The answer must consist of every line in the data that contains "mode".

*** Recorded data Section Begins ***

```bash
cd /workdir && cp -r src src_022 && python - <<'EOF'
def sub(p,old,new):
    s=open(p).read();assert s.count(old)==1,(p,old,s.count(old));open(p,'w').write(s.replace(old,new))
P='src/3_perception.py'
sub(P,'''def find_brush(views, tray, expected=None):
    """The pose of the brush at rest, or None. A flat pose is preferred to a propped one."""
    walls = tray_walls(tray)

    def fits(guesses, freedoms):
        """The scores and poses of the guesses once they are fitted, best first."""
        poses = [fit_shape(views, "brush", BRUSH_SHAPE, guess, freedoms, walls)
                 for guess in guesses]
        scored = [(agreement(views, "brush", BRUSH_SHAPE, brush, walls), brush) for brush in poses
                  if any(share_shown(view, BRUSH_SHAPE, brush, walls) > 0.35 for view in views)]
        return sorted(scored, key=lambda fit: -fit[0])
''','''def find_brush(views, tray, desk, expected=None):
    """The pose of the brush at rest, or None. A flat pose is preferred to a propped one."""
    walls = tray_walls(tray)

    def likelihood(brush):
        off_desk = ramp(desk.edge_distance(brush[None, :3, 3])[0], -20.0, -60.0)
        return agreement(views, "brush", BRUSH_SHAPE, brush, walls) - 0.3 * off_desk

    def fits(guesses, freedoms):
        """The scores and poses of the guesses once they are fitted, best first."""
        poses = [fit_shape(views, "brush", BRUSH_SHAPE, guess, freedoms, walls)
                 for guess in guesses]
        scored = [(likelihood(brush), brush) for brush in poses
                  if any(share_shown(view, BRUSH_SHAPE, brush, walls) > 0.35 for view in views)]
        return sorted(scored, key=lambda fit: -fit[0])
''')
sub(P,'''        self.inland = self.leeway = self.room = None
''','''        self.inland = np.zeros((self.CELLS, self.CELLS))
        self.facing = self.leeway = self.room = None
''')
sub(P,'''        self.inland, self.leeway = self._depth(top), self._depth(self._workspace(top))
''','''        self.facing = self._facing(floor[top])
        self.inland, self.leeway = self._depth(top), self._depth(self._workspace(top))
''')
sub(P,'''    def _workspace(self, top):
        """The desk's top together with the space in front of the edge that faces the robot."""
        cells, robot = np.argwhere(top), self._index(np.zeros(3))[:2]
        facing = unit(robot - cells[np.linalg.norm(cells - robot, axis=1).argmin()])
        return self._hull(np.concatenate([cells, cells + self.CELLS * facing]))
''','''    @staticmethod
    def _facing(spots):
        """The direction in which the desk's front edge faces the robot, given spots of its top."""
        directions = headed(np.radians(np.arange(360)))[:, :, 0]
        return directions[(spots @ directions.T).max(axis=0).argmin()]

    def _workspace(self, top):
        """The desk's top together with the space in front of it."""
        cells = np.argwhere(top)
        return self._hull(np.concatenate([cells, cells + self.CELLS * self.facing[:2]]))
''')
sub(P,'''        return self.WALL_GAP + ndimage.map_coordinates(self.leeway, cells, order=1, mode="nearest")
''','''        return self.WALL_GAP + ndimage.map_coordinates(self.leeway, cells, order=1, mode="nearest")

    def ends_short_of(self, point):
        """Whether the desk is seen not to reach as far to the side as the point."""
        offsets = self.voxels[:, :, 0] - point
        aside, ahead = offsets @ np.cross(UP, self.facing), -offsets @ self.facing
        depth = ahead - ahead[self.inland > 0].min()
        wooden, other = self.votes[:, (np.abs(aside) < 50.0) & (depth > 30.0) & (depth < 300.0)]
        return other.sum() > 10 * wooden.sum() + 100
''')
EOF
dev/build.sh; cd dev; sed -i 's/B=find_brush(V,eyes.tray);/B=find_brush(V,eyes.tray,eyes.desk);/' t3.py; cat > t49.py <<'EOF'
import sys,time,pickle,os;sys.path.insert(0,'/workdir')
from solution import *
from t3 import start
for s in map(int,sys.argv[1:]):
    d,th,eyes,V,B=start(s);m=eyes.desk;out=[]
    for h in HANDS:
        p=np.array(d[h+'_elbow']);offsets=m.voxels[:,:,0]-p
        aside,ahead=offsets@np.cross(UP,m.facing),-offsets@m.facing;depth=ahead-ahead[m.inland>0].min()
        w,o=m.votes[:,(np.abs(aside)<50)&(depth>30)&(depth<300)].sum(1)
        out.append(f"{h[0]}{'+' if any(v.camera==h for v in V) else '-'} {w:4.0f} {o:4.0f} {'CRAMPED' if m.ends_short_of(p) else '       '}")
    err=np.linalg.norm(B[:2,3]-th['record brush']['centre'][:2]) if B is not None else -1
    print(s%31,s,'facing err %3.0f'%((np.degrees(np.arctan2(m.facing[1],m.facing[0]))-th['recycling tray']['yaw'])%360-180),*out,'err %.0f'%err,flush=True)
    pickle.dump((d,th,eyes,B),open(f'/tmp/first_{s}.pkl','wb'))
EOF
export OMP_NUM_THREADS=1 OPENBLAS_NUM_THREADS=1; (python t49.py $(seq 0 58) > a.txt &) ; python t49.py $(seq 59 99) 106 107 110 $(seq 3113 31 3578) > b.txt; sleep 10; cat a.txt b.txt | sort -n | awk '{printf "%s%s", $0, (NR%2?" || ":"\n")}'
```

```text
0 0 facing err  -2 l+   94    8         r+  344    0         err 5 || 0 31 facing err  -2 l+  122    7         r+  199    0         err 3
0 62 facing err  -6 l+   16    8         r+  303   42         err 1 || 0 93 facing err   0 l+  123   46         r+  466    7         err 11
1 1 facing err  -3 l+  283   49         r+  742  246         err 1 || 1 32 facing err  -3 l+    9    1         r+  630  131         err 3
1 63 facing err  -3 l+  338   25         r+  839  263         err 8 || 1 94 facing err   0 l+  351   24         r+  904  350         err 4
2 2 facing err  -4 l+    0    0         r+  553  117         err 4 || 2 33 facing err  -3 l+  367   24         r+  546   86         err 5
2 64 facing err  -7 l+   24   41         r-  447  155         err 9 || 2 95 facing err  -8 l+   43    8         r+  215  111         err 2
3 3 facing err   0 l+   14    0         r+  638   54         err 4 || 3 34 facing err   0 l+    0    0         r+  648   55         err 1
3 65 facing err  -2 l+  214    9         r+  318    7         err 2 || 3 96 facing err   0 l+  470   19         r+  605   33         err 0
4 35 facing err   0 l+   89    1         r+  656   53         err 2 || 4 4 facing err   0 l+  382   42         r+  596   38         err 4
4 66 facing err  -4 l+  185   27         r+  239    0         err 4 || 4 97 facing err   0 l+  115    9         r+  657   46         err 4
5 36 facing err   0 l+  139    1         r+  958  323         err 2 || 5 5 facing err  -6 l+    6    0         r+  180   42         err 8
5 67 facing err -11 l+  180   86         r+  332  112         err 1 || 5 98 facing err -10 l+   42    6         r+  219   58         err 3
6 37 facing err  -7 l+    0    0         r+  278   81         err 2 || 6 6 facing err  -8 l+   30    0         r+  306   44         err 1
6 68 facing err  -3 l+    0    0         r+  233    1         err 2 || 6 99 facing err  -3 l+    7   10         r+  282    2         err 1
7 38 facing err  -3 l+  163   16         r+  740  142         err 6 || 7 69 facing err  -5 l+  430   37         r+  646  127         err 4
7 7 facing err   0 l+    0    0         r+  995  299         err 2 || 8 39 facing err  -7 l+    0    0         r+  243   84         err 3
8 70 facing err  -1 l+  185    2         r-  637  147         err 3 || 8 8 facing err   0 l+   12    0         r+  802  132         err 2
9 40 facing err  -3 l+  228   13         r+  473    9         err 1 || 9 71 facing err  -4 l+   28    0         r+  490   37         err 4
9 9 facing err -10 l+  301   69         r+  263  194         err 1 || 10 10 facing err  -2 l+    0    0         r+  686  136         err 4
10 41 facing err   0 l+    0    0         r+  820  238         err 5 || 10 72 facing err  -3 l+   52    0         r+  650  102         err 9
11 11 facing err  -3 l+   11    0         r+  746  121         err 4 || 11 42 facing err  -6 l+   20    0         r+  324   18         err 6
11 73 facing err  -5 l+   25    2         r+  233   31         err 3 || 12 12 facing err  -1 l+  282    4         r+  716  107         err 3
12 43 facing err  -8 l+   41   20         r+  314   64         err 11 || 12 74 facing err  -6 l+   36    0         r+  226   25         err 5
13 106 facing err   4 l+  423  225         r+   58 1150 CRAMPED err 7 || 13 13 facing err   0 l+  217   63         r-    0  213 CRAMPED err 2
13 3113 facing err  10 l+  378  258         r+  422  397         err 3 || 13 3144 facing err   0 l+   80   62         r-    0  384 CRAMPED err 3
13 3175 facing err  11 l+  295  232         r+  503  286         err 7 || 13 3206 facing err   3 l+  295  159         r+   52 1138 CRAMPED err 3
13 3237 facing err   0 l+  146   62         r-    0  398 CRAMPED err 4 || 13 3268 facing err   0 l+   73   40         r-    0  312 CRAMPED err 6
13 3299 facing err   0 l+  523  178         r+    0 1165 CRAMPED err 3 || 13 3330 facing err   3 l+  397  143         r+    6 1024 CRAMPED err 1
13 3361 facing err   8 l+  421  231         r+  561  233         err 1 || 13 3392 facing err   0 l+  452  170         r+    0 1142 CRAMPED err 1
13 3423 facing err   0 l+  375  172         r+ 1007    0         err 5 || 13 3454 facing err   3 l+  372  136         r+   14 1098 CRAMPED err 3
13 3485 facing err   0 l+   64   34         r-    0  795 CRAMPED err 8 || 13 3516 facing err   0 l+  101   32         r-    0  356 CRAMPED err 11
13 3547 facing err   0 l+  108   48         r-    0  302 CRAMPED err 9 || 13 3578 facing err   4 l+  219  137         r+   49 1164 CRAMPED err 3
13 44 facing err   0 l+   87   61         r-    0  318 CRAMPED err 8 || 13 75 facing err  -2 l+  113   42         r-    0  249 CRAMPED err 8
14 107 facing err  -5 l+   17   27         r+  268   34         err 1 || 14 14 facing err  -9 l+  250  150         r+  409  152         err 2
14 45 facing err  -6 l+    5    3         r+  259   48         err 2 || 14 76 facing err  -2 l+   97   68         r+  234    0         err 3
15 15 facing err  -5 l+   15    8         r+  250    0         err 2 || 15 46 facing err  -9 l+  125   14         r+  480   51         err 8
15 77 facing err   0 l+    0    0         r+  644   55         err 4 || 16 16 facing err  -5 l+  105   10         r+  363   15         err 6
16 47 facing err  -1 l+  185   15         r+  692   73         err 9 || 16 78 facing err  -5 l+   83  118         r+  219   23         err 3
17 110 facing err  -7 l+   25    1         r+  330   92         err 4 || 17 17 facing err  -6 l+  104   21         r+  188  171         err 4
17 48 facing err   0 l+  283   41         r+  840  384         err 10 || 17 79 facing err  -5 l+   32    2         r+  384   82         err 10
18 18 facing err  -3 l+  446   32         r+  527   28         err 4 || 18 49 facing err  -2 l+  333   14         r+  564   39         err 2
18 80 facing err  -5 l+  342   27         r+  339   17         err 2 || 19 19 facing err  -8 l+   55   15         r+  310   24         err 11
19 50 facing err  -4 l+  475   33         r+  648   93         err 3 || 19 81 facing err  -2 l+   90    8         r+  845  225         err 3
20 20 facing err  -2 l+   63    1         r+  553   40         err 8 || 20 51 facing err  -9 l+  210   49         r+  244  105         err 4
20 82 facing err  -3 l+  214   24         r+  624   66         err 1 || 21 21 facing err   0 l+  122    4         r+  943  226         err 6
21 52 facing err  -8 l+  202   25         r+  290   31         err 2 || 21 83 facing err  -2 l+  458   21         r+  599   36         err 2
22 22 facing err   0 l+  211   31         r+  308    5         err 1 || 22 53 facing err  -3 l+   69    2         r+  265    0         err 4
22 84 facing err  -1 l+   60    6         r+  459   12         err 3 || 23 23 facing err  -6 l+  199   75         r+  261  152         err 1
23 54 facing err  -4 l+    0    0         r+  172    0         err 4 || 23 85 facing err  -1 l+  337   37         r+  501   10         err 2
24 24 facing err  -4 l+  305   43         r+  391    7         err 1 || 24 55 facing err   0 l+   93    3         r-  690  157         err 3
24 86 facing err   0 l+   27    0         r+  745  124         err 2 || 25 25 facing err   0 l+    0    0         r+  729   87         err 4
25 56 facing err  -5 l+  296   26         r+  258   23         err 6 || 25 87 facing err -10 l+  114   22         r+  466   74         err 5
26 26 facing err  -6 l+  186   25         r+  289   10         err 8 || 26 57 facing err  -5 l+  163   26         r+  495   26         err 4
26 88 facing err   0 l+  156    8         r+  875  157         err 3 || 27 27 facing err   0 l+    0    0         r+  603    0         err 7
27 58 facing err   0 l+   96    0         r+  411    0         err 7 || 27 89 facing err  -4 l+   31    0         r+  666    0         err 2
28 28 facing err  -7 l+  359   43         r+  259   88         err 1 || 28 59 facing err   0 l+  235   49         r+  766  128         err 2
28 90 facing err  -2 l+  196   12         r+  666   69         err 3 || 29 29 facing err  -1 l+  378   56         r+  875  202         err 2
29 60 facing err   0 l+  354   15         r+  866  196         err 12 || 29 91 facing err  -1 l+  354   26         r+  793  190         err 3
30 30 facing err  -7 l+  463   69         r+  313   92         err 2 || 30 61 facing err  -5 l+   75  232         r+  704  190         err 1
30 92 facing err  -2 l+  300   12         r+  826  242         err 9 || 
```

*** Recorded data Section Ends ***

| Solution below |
sub(P,'''        return self.WALL_GAP + ndimage.map_coordinates(self.leeway, cells, order=1, mode="nearest")
''','''        return self.WALL_GAP + ndimage.map_coordinates(self.leeway, cells, order=1, mode="nearest")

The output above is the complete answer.